Three groups that track the U.S. transportation sector – a bellwether for the U.S. economy – suggest uneven patterns will continue and the “wobbly nature” of recent economic trends will become “more pronounced.”
The American Trucking Associations’ Truck Tonnage Index rose just 0.1% in June after a 2.1% rise in May. Year-to-date, the index is up 4.7% compared to the same period in 2012.
The not-seasonally adjusted index, which represents the real change in tonnage hauled by the fleets, equaled 125.9 in June, which was 5% below the previous month.
“The fact that tonnage didn’t fall back after the 2.1% surge in May is quite remarkable,” ATA Chief Economist Bob Costello said in a statement. “While housing starts were down in June, tonnage was buoyed by other areas like auto production which was very strong in June and durable-goods output, which increased 0.5% during the month according to the Federal Reserve. … The trend this year is heavy freight, like autos and energy production, is growing faster than lighter freight, which is pushing truck tonnage up.”
Trucking serves as a barometer of the U.S. economy, representing 67% of tonnage carried by all modes of domestic freight transportation, including manufactured and retail goods, according to the ATA. Trucks hauled 9.2 billion tons of freight in 2011. Motor carriers collected $603.9 billion, or 80.9% of total revenue earned by all transport modes.
‘UP AND DOWN TRACK’
The Cass Freight Index for June was up 0.9% compared to May, but down 1.5% compared to June 2012.
“The transportation sector continues to follow the up and down track it’s been on for the last two and half years. The economy in general has exhibited more favorable trends in the last month, which should boost activity for the transportation industry over the next several months,” explained Rosalyn Wilson, a supply chain expert and senior business analyst with Vienna, Va.-based Delcan Corp., who provides economic analysis for the Cass Freight Index.
Cass uses data from $22 billion in annual freight transactions processed by its information processing division to create the Index. The data comes from a Cass client base of 350 large shippers.
Wilson said domestic and global economic reports indicate that consistent economic growth patterns are unlikely.
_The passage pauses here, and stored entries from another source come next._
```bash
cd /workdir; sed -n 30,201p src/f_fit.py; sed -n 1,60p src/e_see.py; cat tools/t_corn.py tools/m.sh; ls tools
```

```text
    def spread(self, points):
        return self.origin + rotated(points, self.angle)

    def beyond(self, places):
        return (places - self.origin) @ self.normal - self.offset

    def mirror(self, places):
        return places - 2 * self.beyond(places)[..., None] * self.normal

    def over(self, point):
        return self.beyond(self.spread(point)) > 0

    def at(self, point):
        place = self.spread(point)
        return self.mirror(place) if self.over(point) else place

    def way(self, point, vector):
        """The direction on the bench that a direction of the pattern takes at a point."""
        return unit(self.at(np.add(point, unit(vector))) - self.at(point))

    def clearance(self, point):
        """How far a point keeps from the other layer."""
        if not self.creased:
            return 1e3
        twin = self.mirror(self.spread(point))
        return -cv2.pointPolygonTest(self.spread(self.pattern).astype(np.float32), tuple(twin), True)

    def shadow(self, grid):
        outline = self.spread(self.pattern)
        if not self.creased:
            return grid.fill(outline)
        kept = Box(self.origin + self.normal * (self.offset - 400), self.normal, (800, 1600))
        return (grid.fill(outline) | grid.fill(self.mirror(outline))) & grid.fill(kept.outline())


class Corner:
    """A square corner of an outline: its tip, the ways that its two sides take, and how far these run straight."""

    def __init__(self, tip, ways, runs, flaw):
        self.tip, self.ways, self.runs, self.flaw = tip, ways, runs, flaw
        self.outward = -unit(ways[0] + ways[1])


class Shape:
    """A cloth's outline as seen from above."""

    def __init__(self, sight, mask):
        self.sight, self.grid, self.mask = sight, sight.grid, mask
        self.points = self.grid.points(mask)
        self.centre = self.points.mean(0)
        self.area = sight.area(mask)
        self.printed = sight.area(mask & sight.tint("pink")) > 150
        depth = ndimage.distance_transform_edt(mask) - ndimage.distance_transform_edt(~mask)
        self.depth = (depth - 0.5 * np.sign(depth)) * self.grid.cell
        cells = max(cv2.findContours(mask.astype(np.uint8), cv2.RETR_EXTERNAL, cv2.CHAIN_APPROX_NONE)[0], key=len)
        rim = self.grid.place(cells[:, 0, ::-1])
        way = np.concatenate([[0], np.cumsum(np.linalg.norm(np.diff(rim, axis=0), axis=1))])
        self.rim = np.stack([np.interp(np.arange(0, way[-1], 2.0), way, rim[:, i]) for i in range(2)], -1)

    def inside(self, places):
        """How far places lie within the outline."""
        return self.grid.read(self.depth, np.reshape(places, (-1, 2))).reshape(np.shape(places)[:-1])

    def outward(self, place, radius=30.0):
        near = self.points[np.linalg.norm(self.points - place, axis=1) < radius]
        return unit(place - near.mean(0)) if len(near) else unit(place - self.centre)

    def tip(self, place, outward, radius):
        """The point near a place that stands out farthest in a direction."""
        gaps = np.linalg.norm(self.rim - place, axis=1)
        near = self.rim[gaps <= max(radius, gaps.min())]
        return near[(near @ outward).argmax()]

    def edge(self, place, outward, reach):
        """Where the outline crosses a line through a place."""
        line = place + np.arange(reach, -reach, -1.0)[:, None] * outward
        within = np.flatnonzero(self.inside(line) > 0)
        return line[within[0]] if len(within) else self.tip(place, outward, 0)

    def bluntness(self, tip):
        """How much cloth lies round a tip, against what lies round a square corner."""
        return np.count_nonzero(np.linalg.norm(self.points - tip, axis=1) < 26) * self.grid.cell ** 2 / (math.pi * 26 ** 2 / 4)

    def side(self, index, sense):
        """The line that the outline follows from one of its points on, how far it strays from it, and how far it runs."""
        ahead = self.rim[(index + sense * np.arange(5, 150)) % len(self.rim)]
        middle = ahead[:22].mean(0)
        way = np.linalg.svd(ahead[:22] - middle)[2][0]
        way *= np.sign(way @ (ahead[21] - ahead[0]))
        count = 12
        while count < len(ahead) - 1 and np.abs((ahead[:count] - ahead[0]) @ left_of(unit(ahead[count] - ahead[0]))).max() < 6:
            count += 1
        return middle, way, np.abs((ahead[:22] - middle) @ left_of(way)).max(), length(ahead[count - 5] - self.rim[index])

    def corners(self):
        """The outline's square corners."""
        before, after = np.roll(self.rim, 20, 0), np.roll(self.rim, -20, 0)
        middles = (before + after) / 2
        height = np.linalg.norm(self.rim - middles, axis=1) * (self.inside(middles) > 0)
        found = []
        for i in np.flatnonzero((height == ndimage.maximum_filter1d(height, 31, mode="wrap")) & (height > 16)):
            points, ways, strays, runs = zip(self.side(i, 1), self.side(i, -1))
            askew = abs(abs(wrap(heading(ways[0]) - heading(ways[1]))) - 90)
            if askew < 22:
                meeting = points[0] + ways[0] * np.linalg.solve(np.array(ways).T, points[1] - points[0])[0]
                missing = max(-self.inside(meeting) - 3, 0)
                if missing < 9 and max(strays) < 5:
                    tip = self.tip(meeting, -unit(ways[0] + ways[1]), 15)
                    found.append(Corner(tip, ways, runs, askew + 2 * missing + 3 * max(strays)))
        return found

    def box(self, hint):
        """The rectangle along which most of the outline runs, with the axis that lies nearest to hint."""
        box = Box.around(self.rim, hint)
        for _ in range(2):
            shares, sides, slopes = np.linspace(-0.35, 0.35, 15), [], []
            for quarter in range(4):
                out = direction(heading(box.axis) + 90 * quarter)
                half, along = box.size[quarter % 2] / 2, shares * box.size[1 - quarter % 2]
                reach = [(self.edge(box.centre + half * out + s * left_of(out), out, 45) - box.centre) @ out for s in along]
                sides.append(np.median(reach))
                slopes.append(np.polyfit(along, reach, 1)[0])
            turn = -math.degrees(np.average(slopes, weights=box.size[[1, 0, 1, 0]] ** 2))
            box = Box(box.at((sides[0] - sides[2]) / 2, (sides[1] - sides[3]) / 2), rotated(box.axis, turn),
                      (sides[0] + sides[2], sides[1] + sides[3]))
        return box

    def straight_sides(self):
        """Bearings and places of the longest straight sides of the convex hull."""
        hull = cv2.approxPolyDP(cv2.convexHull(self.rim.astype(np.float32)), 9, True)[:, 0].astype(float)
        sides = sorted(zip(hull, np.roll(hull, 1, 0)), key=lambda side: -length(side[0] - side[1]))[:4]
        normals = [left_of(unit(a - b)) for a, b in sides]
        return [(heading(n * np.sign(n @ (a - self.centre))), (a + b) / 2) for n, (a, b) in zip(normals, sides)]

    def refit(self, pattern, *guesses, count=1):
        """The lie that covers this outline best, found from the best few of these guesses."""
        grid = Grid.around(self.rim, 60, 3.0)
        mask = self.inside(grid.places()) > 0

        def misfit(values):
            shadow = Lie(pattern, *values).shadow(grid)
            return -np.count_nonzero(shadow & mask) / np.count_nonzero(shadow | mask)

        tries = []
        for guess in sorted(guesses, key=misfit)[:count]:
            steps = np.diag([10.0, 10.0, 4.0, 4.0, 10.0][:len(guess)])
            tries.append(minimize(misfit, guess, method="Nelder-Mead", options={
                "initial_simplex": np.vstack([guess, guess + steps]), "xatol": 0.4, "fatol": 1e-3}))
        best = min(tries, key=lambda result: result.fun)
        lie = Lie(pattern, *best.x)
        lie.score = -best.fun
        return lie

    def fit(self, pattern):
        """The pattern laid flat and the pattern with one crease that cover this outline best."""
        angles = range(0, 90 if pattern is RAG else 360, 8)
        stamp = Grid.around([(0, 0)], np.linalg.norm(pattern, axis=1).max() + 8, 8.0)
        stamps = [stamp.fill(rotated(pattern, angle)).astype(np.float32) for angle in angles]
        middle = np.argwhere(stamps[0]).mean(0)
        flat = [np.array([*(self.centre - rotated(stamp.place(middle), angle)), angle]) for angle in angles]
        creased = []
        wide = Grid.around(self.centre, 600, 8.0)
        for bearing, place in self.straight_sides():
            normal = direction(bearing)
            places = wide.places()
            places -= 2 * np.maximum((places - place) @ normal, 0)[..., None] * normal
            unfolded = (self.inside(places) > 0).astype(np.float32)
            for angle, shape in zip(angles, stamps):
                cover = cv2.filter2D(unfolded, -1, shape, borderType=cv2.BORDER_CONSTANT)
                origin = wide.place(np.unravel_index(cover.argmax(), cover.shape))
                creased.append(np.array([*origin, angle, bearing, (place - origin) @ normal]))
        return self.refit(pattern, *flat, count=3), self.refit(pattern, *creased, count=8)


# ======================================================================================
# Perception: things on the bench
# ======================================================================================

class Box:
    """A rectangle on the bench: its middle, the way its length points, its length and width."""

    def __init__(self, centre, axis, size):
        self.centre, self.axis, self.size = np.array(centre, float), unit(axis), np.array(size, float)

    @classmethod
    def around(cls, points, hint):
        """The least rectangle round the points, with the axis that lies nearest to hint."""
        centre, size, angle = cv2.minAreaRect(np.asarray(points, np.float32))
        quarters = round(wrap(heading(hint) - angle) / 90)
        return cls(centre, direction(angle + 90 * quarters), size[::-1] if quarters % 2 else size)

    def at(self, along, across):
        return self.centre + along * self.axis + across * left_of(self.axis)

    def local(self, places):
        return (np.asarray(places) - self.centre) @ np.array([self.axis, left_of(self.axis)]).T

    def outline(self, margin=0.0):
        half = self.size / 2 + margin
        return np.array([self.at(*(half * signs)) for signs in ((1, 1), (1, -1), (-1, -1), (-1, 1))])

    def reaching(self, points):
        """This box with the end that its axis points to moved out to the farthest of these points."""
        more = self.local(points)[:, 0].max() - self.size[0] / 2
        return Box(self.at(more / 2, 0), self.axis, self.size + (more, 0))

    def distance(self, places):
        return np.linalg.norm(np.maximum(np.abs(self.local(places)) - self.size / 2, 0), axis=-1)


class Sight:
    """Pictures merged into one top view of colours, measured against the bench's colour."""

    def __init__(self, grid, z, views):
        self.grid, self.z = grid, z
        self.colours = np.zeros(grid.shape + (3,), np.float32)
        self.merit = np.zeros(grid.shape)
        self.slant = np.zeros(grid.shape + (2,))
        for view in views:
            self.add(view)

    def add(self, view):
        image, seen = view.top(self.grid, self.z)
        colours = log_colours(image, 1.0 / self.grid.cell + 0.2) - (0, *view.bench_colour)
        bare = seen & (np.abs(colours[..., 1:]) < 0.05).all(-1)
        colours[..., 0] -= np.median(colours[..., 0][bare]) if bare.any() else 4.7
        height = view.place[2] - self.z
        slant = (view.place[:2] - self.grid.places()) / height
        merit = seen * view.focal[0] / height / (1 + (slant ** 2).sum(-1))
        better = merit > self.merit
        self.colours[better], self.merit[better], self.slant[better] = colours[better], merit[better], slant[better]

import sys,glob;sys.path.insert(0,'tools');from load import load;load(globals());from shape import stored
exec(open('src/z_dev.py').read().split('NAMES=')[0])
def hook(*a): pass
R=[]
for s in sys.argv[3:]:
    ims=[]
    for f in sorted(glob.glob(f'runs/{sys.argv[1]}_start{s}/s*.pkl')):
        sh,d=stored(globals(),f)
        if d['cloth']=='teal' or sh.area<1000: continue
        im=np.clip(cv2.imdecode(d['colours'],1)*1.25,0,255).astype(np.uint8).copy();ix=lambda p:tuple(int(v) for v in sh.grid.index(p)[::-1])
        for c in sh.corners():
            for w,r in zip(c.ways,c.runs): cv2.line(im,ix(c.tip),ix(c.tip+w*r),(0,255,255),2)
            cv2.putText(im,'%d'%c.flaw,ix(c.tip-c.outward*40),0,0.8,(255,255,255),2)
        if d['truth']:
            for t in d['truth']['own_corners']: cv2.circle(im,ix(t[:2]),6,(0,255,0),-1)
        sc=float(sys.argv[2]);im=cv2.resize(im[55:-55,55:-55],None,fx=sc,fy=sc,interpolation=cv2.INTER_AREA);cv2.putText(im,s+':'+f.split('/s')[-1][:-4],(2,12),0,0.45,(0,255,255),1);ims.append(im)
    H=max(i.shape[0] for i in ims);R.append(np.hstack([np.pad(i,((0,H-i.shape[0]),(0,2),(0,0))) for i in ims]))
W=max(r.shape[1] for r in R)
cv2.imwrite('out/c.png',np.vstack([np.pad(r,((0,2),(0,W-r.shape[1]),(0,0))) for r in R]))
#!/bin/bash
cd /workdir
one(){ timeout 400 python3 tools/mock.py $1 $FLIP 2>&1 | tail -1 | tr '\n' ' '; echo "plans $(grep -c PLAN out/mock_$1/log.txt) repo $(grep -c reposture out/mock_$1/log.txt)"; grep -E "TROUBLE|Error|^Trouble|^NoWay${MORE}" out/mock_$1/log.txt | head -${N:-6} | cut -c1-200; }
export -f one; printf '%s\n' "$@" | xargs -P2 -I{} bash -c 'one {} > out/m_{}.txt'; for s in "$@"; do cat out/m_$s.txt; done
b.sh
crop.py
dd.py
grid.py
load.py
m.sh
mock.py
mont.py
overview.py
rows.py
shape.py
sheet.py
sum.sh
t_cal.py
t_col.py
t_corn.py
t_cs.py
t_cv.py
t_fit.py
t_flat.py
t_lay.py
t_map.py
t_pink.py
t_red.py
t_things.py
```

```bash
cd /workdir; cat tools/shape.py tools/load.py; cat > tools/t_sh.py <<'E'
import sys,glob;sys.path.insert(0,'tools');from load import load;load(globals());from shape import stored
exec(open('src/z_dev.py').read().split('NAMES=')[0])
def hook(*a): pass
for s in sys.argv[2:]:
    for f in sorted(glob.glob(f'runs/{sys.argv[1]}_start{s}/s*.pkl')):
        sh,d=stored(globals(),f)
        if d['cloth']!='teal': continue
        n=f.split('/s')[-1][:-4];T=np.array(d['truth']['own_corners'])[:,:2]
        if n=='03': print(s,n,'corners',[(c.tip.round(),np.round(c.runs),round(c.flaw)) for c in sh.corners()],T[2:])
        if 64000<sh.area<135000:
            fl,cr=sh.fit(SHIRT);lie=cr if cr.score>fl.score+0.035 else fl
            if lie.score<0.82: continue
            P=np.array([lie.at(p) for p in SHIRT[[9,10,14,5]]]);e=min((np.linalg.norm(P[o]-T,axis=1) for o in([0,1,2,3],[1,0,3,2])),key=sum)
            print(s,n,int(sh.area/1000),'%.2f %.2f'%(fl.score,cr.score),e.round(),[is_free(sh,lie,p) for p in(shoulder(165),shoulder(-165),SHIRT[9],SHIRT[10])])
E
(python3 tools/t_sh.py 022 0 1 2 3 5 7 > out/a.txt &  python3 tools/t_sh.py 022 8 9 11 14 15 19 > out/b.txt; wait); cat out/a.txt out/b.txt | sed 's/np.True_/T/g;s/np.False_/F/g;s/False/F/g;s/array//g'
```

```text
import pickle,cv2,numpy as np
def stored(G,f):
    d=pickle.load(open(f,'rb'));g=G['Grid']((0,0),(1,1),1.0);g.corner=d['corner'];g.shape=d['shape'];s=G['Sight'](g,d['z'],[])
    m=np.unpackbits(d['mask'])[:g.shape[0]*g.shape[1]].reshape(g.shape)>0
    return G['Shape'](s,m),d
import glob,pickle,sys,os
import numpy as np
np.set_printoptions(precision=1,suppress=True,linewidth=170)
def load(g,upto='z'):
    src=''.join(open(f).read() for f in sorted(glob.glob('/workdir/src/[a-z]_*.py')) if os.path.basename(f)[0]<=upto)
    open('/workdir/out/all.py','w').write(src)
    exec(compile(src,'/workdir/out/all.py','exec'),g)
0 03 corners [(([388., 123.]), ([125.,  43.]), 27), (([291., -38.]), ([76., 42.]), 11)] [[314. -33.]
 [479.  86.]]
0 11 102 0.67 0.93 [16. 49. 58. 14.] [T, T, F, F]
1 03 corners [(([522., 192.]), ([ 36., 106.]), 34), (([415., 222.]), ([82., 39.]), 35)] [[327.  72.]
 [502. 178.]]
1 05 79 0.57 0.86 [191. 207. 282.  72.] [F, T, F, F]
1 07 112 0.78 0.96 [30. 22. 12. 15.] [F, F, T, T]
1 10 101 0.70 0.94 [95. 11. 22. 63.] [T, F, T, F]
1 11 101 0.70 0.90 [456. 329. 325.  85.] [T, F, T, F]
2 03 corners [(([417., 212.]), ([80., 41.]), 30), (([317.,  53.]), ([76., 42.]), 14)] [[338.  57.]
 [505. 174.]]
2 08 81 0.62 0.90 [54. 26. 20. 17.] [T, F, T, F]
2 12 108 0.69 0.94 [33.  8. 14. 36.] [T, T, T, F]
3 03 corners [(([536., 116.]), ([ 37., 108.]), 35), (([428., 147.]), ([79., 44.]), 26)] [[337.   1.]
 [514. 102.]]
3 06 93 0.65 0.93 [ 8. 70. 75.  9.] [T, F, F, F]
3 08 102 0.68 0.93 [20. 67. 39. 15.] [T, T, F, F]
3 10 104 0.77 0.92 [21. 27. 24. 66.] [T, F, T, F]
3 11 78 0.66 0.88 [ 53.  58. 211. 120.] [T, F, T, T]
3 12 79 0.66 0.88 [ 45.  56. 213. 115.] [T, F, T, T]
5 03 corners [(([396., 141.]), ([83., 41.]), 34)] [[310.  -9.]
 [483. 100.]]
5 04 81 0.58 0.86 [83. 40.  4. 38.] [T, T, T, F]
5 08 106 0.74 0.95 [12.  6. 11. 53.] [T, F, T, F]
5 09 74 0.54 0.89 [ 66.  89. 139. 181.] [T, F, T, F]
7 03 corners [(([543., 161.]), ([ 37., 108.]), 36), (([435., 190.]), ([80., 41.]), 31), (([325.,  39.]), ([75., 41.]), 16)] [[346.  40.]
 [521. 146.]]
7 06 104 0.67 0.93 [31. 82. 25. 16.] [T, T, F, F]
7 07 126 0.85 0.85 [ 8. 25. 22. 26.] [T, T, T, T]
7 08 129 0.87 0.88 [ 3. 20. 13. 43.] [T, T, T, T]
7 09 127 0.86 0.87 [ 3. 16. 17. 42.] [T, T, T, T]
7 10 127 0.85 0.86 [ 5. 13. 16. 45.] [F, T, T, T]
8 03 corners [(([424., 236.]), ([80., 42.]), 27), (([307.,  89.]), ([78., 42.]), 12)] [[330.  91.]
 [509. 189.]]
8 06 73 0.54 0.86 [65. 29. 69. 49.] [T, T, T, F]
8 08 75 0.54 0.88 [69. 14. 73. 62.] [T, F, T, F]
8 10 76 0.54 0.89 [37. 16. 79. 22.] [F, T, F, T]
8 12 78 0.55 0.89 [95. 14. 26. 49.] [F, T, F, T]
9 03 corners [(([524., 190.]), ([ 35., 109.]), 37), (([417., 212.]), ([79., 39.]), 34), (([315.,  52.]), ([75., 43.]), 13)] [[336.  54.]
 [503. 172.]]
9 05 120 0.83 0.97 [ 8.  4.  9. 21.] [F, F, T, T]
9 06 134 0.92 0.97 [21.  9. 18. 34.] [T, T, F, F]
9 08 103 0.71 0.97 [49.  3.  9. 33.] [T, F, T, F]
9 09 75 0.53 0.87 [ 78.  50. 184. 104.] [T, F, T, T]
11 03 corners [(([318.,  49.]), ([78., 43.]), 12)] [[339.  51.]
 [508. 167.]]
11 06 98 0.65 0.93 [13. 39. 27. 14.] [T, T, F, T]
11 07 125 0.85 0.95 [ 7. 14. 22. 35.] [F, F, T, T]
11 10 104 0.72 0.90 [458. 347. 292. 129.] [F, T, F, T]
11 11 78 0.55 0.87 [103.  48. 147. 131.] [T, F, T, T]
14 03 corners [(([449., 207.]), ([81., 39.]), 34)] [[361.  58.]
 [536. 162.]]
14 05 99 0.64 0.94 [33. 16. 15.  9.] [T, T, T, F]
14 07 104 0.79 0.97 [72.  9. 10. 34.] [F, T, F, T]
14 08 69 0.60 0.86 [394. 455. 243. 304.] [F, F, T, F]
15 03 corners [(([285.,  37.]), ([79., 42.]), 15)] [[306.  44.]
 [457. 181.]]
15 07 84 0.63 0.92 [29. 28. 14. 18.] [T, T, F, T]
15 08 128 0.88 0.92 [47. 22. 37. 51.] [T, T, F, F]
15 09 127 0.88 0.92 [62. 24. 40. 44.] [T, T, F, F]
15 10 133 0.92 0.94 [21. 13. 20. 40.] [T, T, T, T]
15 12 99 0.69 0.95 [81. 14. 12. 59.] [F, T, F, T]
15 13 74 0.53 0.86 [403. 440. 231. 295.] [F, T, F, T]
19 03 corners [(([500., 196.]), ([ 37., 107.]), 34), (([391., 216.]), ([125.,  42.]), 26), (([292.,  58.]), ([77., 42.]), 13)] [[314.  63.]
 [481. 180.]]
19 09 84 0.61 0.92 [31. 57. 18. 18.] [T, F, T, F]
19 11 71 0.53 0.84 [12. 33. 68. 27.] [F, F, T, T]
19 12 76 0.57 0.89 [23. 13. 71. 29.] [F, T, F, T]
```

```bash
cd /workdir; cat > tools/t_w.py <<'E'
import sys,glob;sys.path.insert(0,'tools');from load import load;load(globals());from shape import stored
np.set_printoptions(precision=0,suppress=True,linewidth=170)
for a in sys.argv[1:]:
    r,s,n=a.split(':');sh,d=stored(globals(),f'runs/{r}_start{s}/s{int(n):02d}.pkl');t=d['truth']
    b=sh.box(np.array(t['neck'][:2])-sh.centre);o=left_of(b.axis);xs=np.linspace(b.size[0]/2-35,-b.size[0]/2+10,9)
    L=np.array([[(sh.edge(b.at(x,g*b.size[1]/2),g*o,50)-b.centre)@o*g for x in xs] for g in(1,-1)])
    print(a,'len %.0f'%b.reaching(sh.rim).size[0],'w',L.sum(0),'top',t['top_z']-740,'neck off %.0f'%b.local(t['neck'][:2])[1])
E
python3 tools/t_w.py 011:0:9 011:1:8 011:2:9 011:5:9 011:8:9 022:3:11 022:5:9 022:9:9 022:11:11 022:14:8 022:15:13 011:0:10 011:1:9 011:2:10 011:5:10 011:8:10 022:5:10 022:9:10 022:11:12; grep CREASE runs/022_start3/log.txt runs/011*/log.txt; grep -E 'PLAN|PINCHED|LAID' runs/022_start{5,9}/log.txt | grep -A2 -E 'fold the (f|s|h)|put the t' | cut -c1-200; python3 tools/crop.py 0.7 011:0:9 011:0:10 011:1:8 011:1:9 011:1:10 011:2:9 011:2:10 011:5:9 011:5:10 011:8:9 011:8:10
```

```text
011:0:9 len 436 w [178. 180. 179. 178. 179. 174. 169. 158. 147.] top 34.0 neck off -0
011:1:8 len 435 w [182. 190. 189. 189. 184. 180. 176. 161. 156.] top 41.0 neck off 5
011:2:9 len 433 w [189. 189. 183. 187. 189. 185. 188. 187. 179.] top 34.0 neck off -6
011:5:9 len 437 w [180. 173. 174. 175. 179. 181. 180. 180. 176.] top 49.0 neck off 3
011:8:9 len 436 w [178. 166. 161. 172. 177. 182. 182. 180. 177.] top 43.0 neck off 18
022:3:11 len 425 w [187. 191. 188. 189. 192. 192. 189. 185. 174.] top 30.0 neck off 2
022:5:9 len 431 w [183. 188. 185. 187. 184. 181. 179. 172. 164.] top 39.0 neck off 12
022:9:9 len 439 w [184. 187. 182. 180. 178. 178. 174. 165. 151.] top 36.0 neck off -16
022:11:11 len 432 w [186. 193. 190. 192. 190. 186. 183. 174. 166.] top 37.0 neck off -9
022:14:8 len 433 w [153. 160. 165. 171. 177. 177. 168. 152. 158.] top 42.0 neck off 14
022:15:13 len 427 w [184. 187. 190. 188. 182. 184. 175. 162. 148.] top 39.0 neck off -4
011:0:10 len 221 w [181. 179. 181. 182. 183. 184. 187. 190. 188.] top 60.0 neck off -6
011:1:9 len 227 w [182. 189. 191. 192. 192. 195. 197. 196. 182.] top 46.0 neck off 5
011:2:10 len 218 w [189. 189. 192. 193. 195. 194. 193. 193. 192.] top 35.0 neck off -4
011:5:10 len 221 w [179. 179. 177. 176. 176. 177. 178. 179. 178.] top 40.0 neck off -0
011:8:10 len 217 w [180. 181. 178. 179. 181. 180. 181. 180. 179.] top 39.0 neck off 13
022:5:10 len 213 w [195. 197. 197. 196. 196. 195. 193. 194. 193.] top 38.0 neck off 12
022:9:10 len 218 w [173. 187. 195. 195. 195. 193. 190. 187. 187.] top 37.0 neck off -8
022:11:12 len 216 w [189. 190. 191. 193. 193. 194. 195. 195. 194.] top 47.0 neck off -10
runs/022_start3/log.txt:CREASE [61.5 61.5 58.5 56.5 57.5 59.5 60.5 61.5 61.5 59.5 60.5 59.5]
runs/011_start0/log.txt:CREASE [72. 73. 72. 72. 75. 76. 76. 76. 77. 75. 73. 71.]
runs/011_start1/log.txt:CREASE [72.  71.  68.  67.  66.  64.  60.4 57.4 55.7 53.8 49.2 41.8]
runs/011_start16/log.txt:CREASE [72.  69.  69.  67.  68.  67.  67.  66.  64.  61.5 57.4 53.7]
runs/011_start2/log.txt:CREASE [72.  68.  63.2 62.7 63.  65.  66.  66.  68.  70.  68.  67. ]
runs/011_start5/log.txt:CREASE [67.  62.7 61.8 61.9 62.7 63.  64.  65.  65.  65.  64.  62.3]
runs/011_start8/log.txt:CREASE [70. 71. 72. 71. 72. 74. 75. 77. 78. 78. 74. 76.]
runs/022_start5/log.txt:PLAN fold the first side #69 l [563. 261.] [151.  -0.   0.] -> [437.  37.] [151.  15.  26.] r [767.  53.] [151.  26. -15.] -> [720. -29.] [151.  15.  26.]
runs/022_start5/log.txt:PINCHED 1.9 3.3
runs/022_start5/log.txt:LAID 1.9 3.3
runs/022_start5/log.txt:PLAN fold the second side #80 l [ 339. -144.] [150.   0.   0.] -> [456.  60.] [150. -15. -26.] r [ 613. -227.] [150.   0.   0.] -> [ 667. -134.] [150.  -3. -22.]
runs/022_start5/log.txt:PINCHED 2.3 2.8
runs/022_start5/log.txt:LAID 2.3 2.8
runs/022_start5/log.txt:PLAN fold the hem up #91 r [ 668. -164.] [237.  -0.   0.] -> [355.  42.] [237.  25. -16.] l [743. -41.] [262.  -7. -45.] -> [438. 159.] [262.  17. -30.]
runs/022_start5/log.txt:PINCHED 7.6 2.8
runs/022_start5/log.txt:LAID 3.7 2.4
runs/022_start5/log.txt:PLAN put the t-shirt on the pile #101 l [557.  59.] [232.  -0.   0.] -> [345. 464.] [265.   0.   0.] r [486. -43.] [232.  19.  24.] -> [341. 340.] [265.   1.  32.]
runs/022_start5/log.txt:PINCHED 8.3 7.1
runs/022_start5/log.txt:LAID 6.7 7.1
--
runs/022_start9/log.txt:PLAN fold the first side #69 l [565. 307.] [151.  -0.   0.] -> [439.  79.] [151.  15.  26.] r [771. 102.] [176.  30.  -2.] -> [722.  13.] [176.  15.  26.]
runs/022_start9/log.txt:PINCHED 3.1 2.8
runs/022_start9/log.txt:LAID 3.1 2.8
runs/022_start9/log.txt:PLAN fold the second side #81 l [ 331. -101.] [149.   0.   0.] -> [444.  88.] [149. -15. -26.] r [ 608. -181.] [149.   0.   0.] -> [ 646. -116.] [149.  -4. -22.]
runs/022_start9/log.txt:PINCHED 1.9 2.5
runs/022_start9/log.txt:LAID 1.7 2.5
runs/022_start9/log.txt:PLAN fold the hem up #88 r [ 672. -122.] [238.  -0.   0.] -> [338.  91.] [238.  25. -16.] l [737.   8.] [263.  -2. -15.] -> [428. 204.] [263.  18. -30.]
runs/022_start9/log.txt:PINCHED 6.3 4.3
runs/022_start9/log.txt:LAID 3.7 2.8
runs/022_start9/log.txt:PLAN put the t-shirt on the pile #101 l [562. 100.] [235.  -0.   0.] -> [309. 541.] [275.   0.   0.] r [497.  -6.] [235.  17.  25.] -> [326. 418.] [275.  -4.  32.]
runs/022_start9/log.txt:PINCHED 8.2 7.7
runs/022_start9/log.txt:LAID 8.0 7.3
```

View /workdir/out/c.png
“Despite the fact that the economy, both domestically and globally, shows no real signs of change other than more of the up and down movements we’ve been watching for close to three years, the transportation sector should experience some noticeable trends. These trends will probably be of the wobbly nature we have become accustomed to, but more pronounced,” Wilson wrote.
She also expects the new hours-of-service rules to impact the entire U.S. economy, “as virtually all products are moved on a truck at some point.” The new rules increase restrictions on how long and when drivers can operate a truck. Wilson said the new driver rules and a driver shortage are likely to increase shipping rates. Higher shipping rates often translate into higher shelf prices.
“Projections are that the driver shortage could climb to 100,000 by year end, pushing up wages and benefits to attract and retain drivers. Given that we are already at or close to a one hundred percent turnover rate for drivers, these labor costs could rise quickly as qualified drivers jump companies in search of better pay,” Wilson estimated. “Rail intermodal will serve as a pressure valve, absorbing more freight, but truck shortages will begin to manifest as we enter the traditional holiday shipping period, pushing up rates.”
Brad Delco, a transportation industry analyst for Little Rock-based Stephens Inc., said freight volumes were lower than expected during the second quarter, with improvements seen in late June.
“Heading into 2Q’13 truckload earnings, we see little to write home about as the freight environment for the most part remained relatively balanced from a supply / demand perspective,” Delco wrote in a July 16 trucking industry earnings preview. “However, after a rough start, with April demand trends lagging year-ago levels, we did see modest sequential improvement in May with late June trends that accelerated to levels above prior-year levels.”
INDUSTRY CHALLENGES CONTINUE
Delco also thinks the truckload sector “remains challenged” with driver shortages, difficulty in raising shipping rates and the hours-of-service rule changes.
In the note, also authored by associate analyst Ben Hearnsberger, Delco made the following observations.
• Freight volumes were mostly lower than expected in the quarter though we have heard that the last two weeks of June were significantly better.”
• Difficult weather conditions were likely the culprit early in the quarter, but improving weather led to tightening capacity later in the quarter as seasonal freight picked up (home and garden, beverage and produce).
• Our private checks have indicated that the last couple of weeks in June were significantly better on a year-over-year basis with strength evenly spread out across the country, except for the Pacific Northwest.
• All things combined, we believe shipment volumes were incrementally lower in 2Q than expected which should negatively impact utilization.